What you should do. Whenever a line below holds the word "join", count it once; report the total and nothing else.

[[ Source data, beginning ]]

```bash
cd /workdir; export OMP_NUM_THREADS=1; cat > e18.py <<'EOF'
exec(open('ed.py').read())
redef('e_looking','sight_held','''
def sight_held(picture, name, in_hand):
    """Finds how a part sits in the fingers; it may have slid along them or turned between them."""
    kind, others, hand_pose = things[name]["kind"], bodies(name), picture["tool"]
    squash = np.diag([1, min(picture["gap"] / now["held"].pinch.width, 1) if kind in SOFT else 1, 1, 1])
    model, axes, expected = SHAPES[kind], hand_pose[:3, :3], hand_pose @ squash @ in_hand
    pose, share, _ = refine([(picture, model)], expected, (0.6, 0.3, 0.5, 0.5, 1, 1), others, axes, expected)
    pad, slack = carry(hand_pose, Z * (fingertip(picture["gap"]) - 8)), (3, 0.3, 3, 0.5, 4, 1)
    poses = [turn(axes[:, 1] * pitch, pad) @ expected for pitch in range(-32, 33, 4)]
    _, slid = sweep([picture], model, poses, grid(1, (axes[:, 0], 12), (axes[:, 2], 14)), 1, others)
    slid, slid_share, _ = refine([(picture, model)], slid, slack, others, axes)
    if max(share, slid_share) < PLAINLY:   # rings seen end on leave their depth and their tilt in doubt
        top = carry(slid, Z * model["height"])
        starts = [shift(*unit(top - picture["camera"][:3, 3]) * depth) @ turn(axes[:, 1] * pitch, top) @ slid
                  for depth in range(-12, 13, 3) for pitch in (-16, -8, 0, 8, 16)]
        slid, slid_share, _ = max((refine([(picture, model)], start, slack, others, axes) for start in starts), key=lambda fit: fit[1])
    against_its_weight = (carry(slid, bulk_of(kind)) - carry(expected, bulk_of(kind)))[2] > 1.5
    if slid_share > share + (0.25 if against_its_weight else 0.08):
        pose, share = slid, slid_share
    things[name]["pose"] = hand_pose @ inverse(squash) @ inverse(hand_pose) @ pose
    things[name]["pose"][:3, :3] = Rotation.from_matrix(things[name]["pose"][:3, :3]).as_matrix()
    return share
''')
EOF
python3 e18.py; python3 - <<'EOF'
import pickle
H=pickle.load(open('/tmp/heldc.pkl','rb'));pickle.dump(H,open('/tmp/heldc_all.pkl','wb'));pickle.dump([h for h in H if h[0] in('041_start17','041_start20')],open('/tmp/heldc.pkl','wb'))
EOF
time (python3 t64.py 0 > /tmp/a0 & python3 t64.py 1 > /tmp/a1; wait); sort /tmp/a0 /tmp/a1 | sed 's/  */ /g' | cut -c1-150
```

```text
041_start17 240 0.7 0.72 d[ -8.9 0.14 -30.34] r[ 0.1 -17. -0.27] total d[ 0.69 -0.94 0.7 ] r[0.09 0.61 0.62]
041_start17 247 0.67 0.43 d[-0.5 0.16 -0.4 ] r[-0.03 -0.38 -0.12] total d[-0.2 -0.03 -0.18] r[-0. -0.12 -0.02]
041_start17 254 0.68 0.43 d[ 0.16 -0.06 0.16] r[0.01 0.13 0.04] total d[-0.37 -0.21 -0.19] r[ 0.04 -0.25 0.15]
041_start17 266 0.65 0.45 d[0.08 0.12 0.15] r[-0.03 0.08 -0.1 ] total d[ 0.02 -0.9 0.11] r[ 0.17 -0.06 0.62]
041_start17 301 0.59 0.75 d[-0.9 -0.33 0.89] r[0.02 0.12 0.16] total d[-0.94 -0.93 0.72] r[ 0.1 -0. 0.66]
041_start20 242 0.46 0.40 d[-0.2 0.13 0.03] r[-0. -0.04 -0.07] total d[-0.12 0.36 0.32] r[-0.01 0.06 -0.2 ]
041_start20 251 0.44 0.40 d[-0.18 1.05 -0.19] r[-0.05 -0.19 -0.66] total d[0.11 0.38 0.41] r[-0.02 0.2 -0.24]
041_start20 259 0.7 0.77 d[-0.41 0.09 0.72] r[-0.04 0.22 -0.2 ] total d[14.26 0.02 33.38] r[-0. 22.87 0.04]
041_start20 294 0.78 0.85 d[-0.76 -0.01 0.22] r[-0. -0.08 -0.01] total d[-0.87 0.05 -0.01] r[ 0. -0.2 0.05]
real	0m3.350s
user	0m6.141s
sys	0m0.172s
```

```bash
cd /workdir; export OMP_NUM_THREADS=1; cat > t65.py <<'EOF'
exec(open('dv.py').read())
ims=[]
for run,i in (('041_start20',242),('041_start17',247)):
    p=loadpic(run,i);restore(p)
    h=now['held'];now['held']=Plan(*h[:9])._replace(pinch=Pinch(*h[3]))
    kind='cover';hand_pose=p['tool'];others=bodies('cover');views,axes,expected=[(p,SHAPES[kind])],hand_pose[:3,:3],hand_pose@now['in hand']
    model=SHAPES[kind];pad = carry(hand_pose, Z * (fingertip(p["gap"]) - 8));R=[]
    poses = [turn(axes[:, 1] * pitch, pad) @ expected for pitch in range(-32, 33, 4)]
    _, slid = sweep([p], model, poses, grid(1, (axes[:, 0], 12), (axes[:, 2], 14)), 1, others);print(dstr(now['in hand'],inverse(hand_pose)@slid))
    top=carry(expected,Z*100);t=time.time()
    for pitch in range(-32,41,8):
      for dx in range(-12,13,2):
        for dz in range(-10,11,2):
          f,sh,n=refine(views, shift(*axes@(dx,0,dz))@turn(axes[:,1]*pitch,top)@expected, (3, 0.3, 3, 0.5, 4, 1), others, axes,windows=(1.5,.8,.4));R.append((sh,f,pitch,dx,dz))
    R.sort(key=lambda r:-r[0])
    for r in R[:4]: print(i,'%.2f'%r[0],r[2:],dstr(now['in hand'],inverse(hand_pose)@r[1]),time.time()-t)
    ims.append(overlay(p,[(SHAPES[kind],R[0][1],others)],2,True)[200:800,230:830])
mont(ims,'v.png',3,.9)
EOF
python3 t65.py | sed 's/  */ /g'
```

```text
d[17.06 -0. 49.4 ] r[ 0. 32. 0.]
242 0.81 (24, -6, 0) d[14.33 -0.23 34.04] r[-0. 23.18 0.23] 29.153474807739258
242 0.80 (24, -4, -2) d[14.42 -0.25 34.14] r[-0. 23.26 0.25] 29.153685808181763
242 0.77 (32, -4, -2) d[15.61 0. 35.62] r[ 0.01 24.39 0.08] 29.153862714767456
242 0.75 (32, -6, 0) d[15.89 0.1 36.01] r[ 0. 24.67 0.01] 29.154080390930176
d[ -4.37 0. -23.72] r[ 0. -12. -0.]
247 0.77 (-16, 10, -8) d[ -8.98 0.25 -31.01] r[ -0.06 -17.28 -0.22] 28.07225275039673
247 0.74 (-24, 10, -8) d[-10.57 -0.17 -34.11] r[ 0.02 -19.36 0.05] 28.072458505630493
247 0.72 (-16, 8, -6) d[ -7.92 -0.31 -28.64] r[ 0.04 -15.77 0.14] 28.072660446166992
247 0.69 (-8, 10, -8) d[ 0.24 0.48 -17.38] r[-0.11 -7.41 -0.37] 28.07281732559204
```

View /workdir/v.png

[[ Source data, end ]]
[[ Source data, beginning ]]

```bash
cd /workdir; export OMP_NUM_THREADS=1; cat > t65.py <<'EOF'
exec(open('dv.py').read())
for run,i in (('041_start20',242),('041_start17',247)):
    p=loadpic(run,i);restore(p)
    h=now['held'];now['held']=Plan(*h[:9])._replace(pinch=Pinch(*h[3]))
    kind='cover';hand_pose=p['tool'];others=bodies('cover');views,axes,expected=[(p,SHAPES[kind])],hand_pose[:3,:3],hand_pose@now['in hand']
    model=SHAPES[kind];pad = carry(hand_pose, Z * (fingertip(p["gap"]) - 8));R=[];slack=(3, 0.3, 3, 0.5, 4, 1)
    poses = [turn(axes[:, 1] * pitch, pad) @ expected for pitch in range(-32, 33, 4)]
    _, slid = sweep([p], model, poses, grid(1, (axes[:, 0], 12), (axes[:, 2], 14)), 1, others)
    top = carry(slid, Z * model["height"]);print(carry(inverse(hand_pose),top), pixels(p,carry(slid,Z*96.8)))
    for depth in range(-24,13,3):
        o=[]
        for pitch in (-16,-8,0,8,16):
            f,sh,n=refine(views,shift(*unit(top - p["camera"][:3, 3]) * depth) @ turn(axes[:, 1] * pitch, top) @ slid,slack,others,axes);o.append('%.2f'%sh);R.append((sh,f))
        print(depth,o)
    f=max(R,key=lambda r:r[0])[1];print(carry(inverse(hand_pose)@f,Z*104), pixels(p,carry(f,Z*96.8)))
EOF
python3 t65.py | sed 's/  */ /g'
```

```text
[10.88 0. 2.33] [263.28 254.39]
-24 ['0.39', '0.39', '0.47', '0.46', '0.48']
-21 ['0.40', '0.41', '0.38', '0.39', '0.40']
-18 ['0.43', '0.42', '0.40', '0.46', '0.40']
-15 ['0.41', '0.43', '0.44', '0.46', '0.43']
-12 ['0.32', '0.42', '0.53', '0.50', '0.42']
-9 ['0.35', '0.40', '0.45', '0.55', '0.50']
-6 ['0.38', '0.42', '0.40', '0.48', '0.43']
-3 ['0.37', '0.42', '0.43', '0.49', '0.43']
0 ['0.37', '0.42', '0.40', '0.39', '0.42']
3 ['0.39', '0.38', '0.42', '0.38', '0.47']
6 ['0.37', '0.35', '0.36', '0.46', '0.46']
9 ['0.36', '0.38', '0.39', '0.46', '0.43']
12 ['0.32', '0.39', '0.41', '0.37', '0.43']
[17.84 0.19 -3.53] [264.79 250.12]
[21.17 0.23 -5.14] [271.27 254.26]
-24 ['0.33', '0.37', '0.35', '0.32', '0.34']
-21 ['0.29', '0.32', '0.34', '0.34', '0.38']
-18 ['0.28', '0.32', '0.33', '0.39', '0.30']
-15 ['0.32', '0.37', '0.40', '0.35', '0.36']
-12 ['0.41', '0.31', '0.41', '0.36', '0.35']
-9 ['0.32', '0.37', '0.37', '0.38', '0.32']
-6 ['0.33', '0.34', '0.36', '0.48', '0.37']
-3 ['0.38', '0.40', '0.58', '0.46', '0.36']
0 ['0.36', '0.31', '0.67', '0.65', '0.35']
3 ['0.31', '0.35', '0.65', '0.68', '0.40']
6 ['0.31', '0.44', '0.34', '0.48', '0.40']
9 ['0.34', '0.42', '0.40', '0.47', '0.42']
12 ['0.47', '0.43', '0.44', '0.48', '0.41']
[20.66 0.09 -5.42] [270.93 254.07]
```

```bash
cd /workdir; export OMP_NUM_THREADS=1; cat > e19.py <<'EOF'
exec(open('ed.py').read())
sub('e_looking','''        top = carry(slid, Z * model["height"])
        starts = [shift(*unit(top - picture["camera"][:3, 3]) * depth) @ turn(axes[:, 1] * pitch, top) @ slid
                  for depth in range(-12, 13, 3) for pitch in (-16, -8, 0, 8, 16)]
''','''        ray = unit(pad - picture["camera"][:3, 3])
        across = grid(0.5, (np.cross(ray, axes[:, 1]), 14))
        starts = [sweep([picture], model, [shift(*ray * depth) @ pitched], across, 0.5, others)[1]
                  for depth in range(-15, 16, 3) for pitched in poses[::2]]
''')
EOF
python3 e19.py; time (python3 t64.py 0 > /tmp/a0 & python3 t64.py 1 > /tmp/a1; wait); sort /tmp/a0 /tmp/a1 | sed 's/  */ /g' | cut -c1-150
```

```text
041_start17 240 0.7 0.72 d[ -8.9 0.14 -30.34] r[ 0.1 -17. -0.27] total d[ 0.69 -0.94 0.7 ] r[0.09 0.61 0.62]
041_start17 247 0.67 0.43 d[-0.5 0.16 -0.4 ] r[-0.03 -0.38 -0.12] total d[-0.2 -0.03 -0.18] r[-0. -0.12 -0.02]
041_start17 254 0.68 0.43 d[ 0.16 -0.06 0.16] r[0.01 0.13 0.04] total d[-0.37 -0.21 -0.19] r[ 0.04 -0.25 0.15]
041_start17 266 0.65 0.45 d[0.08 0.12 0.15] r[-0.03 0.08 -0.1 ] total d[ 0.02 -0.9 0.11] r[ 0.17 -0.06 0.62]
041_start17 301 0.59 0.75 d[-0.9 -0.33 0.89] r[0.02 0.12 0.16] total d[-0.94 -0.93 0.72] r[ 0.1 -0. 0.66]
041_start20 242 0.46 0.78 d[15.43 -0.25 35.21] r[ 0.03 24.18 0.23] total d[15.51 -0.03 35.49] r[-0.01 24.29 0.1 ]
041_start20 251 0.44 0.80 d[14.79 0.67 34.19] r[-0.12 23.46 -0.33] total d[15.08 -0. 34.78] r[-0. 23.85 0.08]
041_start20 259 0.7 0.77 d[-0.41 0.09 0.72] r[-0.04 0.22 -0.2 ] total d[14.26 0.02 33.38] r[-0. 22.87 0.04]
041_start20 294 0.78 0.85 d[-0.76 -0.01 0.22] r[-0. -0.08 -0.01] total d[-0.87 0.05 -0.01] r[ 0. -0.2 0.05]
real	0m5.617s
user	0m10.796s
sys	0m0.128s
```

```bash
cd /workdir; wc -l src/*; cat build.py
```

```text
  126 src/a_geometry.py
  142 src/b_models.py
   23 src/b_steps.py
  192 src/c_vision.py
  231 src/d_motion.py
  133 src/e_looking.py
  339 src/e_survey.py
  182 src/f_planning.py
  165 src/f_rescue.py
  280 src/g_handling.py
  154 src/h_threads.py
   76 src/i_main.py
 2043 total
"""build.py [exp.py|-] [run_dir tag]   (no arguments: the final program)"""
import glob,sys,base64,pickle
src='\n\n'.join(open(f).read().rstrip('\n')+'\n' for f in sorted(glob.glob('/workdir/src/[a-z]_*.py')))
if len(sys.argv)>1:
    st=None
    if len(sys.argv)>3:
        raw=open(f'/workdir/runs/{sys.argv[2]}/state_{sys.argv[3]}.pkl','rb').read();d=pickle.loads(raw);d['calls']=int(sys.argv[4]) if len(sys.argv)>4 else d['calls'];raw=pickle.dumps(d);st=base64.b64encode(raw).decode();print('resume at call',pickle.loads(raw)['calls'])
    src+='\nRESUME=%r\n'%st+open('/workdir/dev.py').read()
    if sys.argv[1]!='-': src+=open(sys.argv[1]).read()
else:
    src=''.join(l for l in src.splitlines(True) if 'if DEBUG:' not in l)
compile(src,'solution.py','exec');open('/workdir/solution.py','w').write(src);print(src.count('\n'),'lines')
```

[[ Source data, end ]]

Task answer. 2